I also noticed that my recent urge to go back to a Tai-chi class (I haven't done it yet, but could in the coming weeks) would be very supportive of the 2nd chakra - and possibly all of them, being that it gets a flow going.

Creativity, inventiveness: I think I know when I'm writing, for instance, and feeling "hot" that the power is in the belly, fire in the belly. I know the emptiness too - the feeling there's nothing there. I recognise 2nd chakra as the souce of creativity. I was really glad when I listed the things I would love to create in my life to find that YES, I do have passion and enthusiasm for them.

There was so much in this chapter... I cannot relate all my margin comments. It rings true for me. I can recognise times in my life when I've been well-balanced, and unbalanced here, and the area I really felt was so scary to look at was the last thing I'm going to comment on:

___________________________________-

When it came to the area of Romance and Sexuality, I wanted to just skip over all that, because, being celibate, well - It doesn't really apply.

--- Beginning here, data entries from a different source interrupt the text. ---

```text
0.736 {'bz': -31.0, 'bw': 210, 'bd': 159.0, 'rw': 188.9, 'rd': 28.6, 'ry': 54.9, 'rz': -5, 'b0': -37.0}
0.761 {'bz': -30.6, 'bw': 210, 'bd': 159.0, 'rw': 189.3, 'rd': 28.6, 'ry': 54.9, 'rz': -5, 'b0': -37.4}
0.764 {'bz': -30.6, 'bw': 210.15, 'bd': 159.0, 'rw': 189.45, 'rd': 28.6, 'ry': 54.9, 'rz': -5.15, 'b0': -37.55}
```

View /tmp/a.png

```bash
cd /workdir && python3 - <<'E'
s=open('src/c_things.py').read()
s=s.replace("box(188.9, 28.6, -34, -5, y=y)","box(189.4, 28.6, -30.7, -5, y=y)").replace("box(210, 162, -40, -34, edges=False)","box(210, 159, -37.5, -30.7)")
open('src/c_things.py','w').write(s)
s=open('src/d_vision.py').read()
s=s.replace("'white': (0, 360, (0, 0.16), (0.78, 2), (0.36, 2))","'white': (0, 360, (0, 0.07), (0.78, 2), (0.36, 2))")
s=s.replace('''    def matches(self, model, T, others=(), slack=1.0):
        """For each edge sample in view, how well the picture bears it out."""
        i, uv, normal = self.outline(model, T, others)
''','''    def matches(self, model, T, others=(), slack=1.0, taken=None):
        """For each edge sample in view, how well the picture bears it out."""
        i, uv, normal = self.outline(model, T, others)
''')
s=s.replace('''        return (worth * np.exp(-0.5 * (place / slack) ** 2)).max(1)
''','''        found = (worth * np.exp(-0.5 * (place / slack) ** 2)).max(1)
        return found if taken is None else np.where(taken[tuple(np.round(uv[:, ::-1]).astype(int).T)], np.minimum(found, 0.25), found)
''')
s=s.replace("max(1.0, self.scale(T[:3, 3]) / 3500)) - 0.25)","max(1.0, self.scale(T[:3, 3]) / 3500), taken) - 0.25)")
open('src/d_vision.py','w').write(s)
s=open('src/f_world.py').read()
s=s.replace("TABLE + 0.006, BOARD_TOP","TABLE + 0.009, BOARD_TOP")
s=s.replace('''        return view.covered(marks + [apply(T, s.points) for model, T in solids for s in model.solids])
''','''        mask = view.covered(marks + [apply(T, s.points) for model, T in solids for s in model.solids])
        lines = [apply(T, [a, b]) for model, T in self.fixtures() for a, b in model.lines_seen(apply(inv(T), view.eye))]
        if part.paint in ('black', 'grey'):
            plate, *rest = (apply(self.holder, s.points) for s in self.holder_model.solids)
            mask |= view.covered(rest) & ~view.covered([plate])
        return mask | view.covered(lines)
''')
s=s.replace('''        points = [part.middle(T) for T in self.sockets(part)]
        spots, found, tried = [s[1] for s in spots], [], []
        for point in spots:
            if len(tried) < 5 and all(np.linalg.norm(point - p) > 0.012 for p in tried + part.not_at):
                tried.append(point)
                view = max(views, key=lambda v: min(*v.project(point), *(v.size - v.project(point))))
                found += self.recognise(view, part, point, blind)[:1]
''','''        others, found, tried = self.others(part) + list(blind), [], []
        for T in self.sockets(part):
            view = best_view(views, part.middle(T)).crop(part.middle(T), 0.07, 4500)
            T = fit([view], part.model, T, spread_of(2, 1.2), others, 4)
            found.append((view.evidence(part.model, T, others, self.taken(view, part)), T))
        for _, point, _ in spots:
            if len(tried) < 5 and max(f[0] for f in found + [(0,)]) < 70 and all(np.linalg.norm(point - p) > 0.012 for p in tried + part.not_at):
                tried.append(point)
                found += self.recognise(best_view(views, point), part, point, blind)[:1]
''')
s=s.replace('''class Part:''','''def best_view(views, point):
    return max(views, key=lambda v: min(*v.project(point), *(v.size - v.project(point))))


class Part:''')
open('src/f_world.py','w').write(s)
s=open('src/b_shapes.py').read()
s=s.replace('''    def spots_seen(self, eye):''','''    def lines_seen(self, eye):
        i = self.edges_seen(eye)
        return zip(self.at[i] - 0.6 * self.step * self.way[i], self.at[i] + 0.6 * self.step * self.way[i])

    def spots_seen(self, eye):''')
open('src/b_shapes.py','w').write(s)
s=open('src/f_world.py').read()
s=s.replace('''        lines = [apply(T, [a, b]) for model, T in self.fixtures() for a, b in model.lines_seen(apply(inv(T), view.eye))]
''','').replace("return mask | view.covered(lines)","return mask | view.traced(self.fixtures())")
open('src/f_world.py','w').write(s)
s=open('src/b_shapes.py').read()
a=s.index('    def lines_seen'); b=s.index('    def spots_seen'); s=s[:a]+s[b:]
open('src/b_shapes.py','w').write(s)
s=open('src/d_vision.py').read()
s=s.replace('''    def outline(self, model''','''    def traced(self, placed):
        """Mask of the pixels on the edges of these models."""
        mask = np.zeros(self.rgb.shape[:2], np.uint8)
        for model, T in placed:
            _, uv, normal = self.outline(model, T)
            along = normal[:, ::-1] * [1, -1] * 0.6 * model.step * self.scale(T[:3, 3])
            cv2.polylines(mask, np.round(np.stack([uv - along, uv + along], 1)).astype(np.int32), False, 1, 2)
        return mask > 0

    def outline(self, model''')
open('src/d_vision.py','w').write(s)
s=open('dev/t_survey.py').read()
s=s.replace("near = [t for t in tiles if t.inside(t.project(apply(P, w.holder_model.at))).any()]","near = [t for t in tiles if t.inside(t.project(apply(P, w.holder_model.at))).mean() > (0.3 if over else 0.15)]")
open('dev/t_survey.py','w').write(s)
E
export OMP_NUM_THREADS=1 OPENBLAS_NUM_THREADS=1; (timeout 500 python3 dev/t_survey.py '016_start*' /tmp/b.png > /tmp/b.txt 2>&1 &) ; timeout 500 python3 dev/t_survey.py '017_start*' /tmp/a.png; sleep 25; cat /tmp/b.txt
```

It will only make me sad to be looking at that, feeling the absence, feeling the gap, being aware of what's missing in my life. But the topic was there, and I came to it in my Morning Pages Journal today. I know I am a sexual being, whether or not I'm in a sexual relationship. I am aware of my sexuality. I am a woman. And here's the thing: ---- if I don't allow that I have a sexual nature, then it will become repressed, warped, not healthy. I don't have to be expressing it in reality (in a relationship) to be expressing my self as a sexual person. It's in how I am, and I don't have to be ashamed of being a person with a sexual side to me. Ah. It feels better simply to say that. And the sky didn't fall down. And I didn't get struck by lightning!

Romance..... Now, that's one I thought would make me really sad to consider. Romance. Oh, the nostalgia-fest I could have fallen into. But there were questions in the book that I chose to consider. What would constitute a romantic relationship for me? What would I want in a relationship? And I finally allowed myself to write out what I do want in a man. And it comes down, very simply to wanting a man who has a healthy second chakra himself - someone who is not looking to me, not looking to sexual experience alone, to give him a sense of being alive. I want only to be with someone who knows where to find pleasure in the world without me. And someone who wouldn't feel threatened by my needing to experience the world alone at times myself.

Considering this question, coming to these conclusions, was very important for me. I'm glad I took the challenge of the chapter, and (finally) considered all of this. Perhaps there is much more for me to realise, but for now, I feel I gained a great deal from the second chapter.







Finally ----- my SoulCollage card representing Mermaid Spirit ------- a perfect representation of 2nd Chakra balance to me. I especially love the freedom, the evident sensuality of this image, and the reminder it now gives me of swimming in the Mediterranean!